第1の実施の形態及び第2の実施の形態の定着制御部40B、41Bで実行される記憶処理及び温度制御処理を実行するためのプログラムは、上述した各部(電力遮断時間算出部、取得部、予測温度算出部、作成部、決定部、記憶部、タイマ、記憶制御部、及び加熱制御部)を含むモジュール構成となっており、実際のハードウェアとしてはCPU2202(プロセッサ)が上記記憶媒体から当該プログラムを読み出して実行することにより上記各部がRAM2204等の主記憶装置上にロードされ、上記各部が主記憶装置上に生成されるようになっている。
すなわち、上述した各部(電力遮断時間算出部、取得部、予測温度算出部、作成部、決定部、記憶部、タイマ、記憶制御部、及び加熱制御部)は、例えば、CPUなどの処理装置にプログラムを実行させること、すなわち、ソフトウェアにより実現してもよいし、IC(Integrated Circuit)などのハードウェアにより実現してもよいし、ソフトウェアおよびハードウェアを併用して実現してもよい。

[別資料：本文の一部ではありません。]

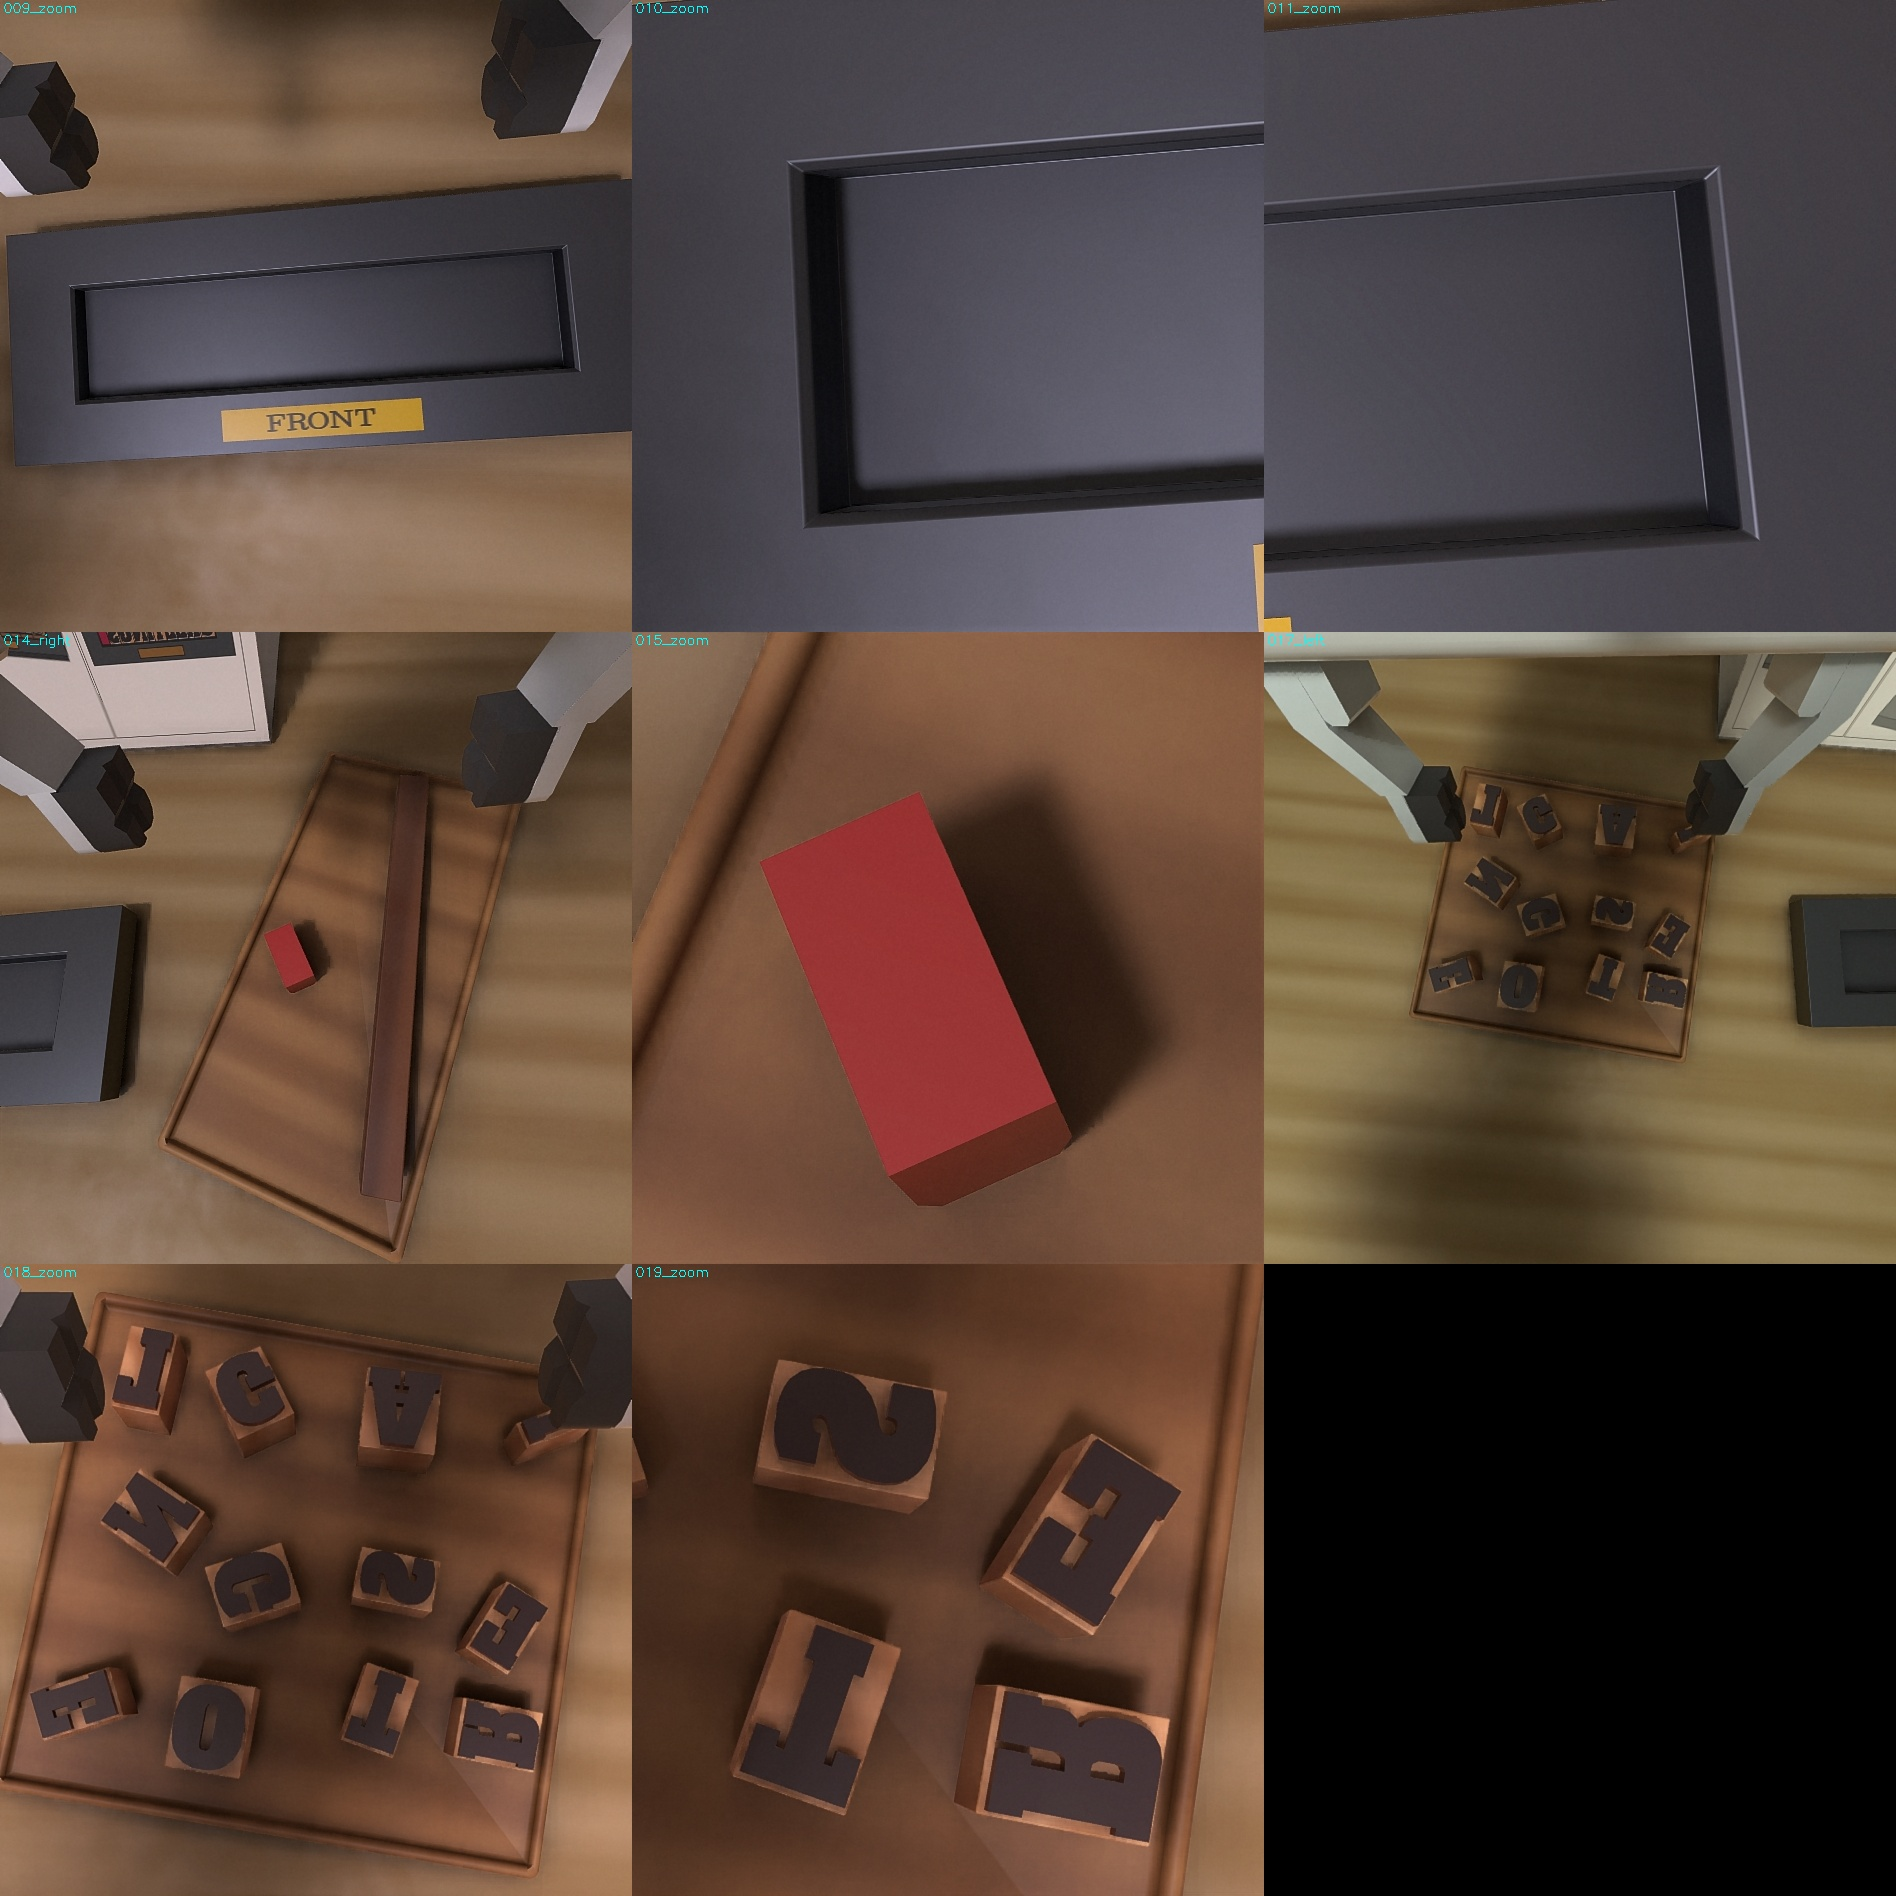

以上、実施の形態を具体的に説明したが、本発明は、上記の実施の形態そのままに限定されるものではなく、実施段階ではその要旨を逸脱しない範囲で様々な変形や変更を加えて具体化することができる。例えば、上記の実施の形態では、画像形成部51の主制御部50、50Aと定着装置40、41の定着制御部40B、41Bと、を別の装置に内蔵させて実現する構成を説明したが、定着装置40、41における定着制御部40B、41Bの一部または全部の機能を、主制御部50、50Aに内蔵させた構成を採用してもよい。
また、上記実施の形態では、定着装置40、41が、画像形成装置10、10A内に組み込まれた構成である場合を説明したが、画像形成装置10、10Aと、定着装置40、41と、を別体として構成してもよい。